Charybdis by A. E. Weisgerber

Charybdis

It’s always 3 p.m. when Yankee walks alongside the house, clapboard, and its water meter glass is crystal clear. It’s gleaming, and the hands on the meter dials tremble high noon. A green garden hose coils neatly beside leggy boxwoods.

It’s always about 3 when Yankee comes along the side of the house. It’s the house in New Hampshire, at the tip of the triangle, pointing at the park. MTV agitates through motionless curtains. There’s no traffic.

Yankee walks on gravel alongside the swan-white porch, examines her watch, triangle-faced but set in a round case. Its crystal is clear, its second-hand is quivering. Yankee is almost rounding the corner. There’s no traffic. Hands are vibrating.

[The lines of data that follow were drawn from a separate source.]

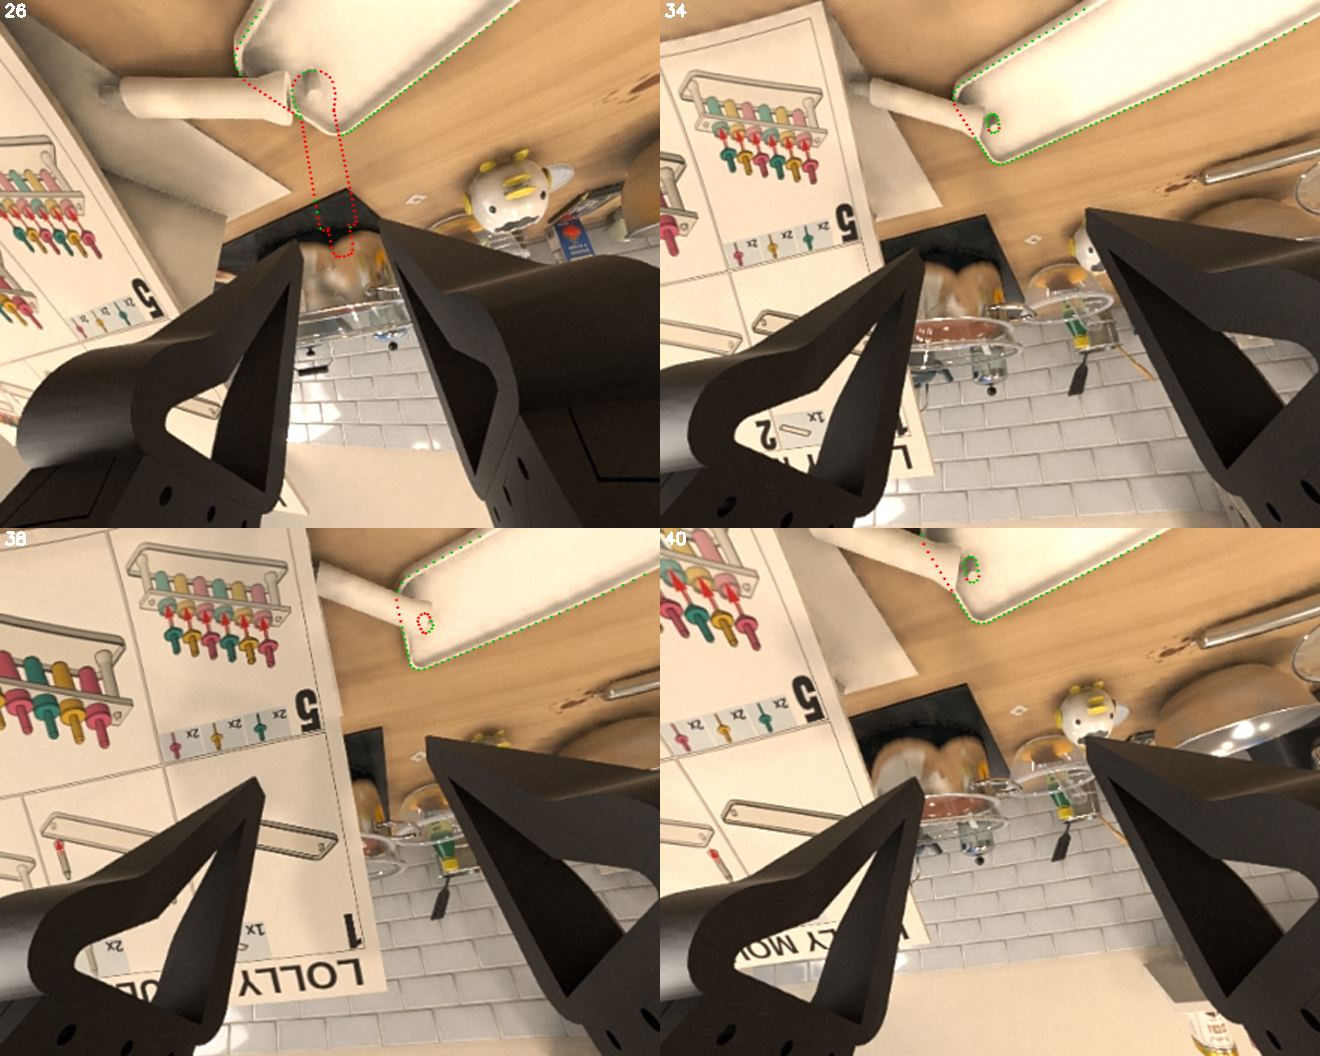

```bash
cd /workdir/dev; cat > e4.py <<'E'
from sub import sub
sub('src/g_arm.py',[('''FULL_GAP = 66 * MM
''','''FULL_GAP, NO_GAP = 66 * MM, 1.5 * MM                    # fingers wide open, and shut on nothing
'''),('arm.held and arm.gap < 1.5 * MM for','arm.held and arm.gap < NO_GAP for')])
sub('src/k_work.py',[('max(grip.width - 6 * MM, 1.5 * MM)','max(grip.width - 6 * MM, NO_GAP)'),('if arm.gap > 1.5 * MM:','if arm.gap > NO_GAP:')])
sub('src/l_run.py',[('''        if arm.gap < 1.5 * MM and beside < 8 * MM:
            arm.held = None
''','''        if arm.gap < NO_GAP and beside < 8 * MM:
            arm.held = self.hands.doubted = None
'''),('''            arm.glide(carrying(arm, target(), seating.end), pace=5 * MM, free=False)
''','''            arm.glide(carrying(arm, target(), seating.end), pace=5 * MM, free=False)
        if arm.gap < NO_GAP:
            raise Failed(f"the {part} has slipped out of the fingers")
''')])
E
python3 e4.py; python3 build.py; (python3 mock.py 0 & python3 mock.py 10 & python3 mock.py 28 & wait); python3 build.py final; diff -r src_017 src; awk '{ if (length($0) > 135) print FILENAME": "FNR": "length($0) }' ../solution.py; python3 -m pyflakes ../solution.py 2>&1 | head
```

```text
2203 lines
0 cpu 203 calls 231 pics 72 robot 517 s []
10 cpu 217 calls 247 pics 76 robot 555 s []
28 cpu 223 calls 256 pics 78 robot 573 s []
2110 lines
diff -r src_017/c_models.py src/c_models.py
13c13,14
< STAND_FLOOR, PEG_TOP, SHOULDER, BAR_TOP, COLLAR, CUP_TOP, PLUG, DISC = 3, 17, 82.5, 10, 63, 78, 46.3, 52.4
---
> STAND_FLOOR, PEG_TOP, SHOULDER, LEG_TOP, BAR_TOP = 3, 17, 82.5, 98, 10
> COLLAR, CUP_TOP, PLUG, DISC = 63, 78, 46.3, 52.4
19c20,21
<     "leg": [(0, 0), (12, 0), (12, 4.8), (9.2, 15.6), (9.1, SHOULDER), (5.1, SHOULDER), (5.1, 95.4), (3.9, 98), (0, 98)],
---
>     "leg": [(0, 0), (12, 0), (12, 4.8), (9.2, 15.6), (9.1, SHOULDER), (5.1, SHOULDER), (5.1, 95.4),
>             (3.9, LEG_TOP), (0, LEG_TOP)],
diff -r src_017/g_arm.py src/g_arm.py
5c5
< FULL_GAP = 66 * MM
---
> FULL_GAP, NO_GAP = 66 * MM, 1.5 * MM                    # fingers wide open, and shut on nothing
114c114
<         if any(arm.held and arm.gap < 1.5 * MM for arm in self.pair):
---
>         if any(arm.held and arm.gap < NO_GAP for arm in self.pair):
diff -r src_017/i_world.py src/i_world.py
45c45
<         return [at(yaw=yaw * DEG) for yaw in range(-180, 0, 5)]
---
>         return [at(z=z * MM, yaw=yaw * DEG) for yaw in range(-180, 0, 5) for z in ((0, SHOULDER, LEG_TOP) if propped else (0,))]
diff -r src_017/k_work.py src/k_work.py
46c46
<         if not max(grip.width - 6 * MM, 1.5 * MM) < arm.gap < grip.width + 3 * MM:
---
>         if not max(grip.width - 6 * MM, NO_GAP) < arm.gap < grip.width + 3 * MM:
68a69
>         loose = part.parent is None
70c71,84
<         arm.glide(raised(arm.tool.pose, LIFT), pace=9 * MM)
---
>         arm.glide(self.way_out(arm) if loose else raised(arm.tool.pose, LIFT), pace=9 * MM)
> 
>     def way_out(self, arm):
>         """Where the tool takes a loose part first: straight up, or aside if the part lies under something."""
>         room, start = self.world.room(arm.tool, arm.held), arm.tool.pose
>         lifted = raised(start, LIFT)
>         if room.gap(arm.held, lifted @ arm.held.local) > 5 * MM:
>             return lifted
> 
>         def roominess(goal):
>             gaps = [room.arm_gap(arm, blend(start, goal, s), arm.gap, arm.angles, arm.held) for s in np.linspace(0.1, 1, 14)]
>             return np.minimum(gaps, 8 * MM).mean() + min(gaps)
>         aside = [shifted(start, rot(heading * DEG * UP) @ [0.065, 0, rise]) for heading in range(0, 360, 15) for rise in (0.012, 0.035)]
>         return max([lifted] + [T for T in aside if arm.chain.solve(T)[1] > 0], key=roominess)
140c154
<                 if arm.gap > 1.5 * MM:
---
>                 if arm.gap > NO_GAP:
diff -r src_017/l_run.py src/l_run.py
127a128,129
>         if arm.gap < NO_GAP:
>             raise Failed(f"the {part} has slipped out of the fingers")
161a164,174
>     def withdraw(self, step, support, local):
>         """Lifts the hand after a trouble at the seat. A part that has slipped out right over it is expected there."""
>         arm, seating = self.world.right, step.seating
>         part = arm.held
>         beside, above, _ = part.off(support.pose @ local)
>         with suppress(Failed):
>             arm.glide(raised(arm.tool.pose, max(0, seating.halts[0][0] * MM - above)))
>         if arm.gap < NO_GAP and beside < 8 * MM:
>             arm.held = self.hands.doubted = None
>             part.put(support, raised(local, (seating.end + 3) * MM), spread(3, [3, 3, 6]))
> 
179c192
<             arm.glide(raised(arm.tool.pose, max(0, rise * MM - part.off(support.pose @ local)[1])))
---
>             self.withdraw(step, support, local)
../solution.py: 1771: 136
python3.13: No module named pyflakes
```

It’s dusk in this diorama of chattering light. Yankee strolls along a sugar scene in a sugar egg. There are wheelbarrows, Yankee, clapboards. Along the porch, a coiled hose, green grass, the barometer dropping. Robert Palmer is addicted to love. Yankee rounds that corner where meter wires snake up to roof shingles, antennae.

It’s 3 p.m., but Yankee’s watch says high noon. It’s dark and barometers are falling. Blue water retches up the swan’s neck. Yankee comes around the back of the house. Out there, the house banks into a hill. Yankee rounds the corner, stops dead, says: How have I not known this pool? This plunge pool? This dip pool?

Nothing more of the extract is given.